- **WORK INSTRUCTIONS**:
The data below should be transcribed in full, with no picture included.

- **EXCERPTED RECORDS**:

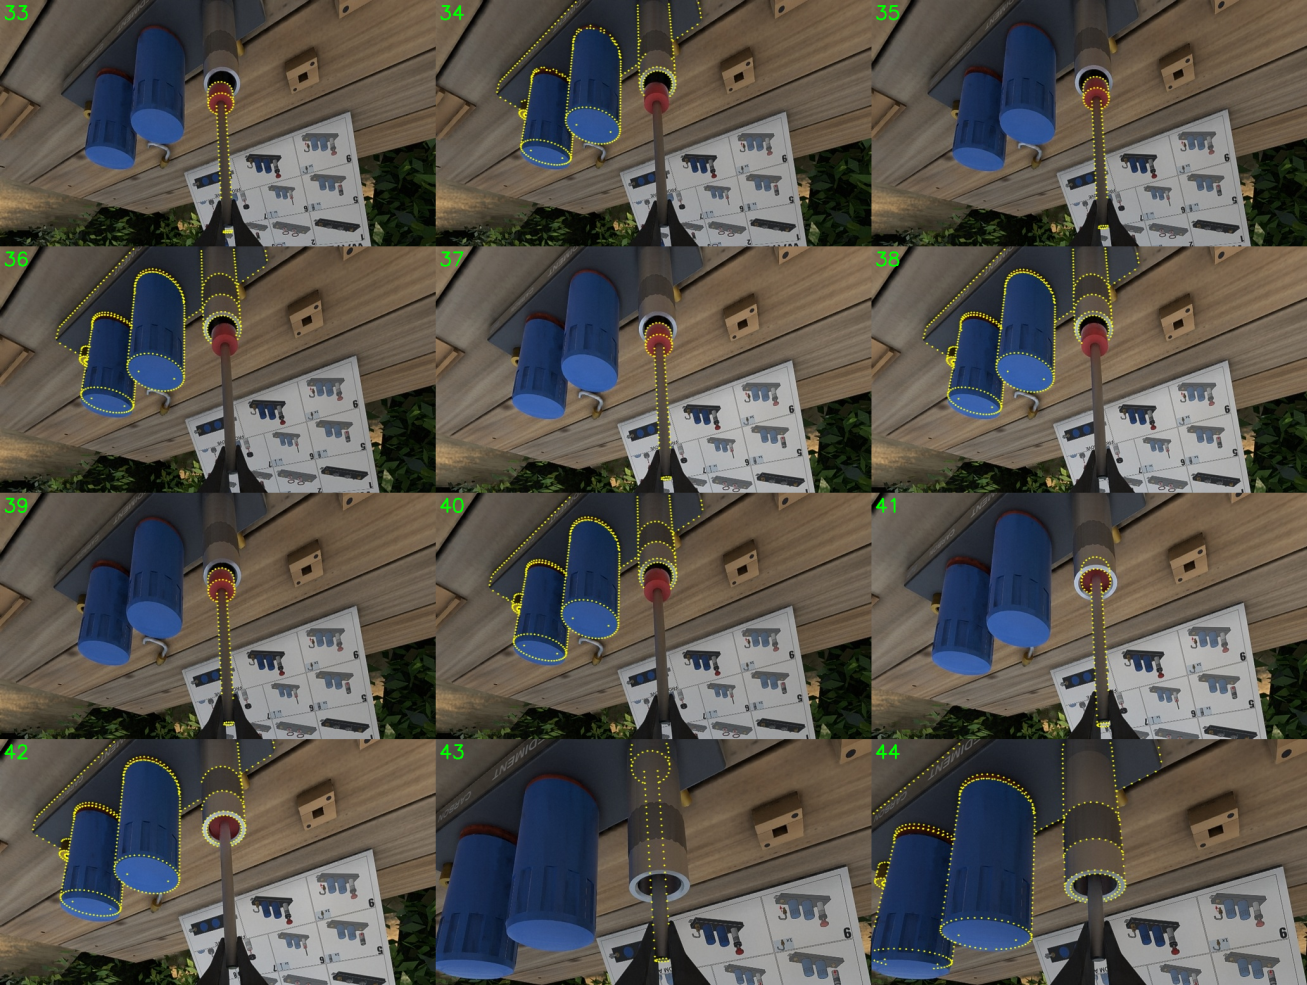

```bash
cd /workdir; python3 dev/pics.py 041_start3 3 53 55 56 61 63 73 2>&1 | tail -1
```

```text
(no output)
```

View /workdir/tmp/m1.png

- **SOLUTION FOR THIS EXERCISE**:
```bash
cd /workdir; python3 dev/pics.py 041_start3 3 53 55 56 61 63 73 2>&1 | tail -1
```

```text
(no output)
```

View /workdir/tmp/m1.png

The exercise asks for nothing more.